= Abraham Markle =

Abraham Markle (October 26, 1770 – March 6, 1826) was a businessman and political figure in Upper Canada and co-proprietor of Terre Haute, Indiana. During the War of 1812 he defected to the United States.

==Early life==
He was born in Ulster County, New York in 1770. Four of his brothers served with Butler's Rangers during the American Revolution; they settled at Newark (Niagara-on-the-Lake) after the war and he joined them for a time, but he later moved back to New York state. In 1806, he established a distillery at Ancaster in Upper Canada. In 1812, he was elected to the 6th Parliament of Upper Canada representing West York.

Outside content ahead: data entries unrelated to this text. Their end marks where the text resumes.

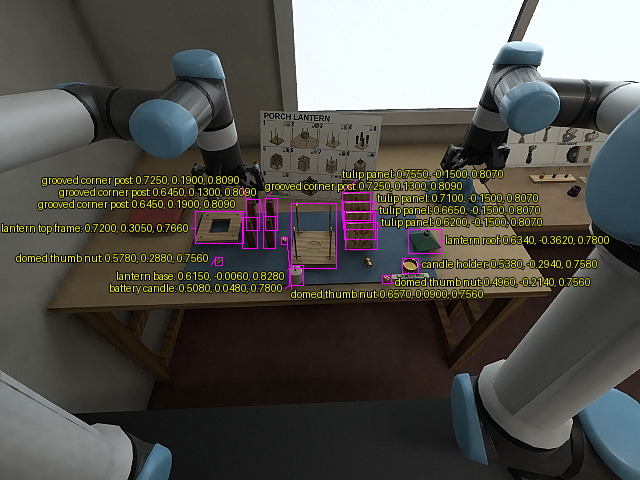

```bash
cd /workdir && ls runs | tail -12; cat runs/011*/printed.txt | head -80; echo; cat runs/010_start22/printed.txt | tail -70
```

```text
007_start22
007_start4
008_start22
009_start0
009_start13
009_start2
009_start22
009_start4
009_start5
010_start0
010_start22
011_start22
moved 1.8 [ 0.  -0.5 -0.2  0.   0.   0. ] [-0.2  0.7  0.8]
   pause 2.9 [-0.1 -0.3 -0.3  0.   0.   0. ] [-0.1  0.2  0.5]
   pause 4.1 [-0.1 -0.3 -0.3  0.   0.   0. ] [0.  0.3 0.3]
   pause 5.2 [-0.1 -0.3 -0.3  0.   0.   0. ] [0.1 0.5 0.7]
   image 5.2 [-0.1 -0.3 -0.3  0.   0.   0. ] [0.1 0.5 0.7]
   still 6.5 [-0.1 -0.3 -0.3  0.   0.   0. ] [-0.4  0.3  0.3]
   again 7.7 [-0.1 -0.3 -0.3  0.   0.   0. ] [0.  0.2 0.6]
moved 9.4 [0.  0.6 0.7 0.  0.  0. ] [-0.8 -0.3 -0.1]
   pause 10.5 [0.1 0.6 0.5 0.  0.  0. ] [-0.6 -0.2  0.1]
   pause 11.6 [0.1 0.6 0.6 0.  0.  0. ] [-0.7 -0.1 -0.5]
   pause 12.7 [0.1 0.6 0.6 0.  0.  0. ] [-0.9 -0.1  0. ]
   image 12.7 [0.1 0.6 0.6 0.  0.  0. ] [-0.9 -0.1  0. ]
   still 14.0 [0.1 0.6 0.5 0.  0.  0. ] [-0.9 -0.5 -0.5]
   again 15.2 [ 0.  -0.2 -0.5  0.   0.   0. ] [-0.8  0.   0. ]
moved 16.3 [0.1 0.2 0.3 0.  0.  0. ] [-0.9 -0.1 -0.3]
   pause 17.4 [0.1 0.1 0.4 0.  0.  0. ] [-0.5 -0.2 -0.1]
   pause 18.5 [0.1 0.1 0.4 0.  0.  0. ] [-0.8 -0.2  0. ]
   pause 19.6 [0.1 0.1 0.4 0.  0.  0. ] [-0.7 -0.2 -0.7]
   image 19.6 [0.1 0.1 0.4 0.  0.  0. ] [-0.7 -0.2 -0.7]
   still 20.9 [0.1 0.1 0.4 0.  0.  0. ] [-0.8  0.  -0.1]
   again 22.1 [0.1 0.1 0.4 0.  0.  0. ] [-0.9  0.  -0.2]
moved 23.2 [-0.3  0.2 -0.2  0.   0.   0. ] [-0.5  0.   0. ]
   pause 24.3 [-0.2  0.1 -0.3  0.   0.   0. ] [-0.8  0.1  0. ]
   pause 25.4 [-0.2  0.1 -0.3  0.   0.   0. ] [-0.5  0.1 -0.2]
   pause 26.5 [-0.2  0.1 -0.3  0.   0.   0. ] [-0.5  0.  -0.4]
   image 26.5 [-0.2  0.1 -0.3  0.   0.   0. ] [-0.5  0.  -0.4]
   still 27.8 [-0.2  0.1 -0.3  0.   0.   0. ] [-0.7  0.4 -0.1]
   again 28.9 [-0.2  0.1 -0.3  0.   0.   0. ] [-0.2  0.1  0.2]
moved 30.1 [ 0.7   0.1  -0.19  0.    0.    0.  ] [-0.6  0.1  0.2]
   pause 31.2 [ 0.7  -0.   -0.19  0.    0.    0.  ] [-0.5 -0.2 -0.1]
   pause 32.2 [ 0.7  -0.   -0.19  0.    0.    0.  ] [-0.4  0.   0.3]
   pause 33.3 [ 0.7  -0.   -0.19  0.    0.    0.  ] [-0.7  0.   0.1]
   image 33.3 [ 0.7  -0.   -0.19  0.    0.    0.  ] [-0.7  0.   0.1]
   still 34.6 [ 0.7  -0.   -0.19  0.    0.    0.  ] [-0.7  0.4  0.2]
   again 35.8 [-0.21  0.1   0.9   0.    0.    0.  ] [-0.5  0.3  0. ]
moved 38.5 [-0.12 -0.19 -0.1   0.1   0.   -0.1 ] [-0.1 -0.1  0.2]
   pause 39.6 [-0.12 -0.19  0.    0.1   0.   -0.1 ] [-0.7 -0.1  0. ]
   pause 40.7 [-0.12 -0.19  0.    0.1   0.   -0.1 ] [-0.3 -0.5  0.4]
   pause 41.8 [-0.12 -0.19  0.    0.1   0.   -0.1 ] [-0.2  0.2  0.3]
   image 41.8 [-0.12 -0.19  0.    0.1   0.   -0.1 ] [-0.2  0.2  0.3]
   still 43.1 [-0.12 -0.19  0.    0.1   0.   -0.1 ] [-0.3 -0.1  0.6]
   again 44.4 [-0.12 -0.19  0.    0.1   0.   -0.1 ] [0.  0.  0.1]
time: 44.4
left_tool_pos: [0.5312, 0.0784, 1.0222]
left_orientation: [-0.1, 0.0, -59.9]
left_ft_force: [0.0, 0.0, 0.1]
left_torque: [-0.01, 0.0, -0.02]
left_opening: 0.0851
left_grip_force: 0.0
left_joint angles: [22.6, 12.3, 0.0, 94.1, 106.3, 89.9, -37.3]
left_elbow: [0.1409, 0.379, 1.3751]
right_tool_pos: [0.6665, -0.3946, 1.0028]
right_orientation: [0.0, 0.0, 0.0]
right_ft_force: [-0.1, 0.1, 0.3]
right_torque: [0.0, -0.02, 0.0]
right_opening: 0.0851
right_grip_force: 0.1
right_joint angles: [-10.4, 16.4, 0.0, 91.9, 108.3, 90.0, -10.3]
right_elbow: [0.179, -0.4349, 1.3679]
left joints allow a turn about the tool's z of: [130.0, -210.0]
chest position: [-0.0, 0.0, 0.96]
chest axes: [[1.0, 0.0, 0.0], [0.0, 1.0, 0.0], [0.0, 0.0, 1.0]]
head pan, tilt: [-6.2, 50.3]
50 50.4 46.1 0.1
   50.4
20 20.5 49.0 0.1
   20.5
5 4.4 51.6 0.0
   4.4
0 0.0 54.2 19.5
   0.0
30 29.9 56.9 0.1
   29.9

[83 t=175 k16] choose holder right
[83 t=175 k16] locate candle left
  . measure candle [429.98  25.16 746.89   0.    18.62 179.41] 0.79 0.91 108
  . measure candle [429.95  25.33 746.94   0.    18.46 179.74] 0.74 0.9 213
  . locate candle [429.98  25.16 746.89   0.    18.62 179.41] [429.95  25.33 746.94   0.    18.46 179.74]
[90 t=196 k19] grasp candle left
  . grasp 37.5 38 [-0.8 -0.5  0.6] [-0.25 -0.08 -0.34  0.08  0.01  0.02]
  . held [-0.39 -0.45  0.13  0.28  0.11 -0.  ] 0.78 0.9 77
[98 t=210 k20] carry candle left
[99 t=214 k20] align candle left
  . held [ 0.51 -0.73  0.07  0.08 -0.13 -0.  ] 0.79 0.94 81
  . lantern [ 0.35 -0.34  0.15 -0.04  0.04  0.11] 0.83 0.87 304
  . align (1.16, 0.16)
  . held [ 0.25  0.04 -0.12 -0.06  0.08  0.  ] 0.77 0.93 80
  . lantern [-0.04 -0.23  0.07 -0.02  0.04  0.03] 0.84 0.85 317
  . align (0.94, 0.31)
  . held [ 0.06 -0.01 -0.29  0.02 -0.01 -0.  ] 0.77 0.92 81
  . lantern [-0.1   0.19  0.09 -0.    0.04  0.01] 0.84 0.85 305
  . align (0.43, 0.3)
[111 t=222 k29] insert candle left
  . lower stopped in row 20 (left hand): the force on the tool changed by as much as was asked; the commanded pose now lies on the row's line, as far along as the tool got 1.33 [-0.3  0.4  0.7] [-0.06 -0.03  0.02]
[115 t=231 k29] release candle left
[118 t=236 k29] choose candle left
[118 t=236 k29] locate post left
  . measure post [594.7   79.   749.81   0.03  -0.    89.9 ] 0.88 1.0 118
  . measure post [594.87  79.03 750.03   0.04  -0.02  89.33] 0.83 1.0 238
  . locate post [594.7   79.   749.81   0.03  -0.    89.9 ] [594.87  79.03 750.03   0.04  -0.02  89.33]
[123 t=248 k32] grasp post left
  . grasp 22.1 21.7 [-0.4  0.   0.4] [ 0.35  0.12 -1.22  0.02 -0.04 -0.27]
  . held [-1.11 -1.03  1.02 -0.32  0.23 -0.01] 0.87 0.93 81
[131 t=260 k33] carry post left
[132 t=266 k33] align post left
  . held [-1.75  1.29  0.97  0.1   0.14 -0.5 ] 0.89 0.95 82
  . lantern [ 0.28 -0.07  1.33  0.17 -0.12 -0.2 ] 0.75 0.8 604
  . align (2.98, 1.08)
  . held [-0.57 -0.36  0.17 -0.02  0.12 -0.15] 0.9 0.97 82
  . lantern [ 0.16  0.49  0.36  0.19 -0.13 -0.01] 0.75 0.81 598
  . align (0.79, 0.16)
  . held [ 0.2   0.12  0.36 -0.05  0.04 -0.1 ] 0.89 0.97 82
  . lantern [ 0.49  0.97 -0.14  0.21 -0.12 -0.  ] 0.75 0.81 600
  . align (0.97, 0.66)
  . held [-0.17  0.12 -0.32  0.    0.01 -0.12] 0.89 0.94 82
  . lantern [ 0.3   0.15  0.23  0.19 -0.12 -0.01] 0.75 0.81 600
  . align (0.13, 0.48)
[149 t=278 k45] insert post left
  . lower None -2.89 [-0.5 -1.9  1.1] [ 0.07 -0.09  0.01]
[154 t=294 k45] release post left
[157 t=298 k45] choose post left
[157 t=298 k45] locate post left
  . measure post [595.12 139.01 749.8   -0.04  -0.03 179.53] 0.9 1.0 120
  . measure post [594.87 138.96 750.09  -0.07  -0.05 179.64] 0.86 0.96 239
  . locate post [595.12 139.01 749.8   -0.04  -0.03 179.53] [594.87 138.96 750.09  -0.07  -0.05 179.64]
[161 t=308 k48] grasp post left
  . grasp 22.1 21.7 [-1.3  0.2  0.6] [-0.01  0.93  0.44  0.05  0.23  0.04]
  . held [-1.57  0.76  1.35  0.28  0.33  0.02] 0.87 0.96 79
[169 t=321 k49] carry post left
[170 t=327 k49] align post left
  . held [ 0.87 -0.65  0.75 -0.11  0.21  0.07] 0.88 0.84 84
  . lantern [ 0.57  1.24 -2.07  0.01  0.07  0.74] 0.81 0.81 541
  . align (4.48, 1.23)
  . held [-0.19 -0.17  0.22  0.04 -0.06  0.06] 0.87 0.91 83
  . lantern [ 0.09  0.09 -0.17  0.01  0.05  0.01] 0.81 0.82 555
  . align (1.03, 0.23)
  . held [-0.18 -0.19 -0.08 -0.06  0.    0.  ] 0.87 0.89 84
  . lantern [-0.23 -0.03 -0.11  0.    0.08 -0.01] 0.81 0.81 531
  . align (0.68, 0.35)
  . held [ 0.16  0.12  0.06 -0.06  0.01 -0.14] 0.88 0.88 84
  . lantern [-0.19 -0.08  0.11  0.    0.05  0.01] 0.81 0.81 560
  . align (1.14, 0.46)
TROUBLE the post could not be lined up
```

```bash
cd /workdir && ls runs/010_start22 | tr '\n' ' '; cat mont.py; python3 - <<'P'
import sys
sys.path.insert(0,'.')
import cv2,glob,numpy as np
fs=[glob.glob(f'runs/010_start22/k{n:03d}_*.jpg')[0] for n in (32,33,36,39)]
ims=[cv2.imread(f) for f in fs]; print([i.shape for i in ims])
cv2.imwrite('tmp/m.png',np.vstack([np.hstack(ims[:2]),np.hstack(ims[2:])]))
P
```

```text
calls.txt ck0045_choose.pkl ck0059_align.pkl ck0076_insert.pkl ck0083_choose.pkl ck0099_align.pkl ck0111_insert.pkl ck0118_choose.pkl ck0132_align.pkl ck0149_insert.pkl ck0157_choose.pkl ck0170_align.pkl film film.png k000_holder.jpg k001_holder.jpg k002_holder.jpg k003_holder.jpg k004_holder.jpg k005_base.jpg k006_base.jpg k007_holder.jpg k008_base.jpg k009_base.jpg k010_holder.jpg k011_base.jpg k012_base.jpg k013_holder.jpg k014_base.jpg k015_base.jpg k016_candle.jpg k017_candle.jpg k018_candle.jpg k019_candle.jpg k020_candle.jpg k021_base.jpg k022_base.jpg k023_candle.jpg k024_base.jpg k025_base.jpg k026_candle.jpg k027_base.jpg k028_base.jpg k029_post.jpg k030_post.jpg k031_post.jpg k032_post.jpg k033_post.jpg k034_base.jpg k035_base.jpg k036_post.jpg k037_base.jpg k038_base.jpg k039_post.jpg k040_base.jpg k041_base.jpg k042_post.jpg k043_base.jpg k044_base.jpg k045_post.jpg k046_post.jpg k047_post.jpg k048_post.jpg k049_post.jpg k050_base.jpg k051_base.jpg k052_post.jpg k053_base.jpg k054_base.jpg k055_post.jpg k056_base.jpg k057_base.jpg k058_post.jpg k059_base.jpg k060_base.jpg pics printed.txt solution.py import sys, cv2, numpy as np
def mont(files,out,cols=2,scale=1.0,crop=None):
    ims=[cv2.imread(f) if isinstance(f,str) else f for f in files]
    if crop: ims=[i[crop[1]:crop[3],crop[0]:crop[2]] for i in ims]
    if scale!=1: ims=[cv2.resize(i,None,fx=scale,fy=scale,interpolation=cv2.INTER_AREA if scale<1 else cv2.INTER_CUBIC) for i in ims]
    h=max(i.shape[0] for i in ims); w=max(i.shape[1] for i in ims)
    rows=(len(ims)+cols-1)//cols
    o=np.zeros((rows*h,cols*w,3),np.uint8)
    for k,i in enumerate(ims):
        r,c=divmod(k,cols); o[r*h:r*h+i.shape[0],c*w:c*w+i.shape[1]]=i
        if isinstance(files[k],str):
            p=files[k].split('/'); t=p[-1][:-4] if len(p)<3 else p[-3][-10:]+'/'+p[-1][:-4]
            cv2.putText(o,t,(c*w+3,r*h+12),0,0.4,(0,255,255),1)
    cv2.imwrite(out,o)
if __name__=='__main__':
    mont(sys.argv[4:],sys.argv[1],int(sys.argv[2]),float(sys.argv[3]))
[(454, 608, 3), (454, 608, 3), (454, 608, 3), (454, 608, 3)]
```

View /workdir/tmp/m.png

In 1811, he had refused to serve with the Lincoln Militia.

==War of 1812==
In 1813, with Joseph Willcocks, he opposed the suspension of habeas corpus in the province. In June of that year, he was imprisoned because he had been accused of treason. He was released and by December had joined the American side in the War of 1812. He was involved in a number of raids against settlements in Upper Canada.

===Raid on Port Dover===
Markle accompanied the American Raid on Port Dover, in which the village was burned down. Markle witnessed the destruction of the property of Robert Nichol, who had moved for Markle's expulsion from the Legislature.

==Later life==
After the war, he settled in Vigo County, Indiana and was one of the original proprietors of the Terre Haute Company which platted the village of Terre Haute. He built and operated a mill on Otter Creek north of that village and became involved in other businesses in the area.

He died in 1826 while working on his farm there, apparently due to a stroke.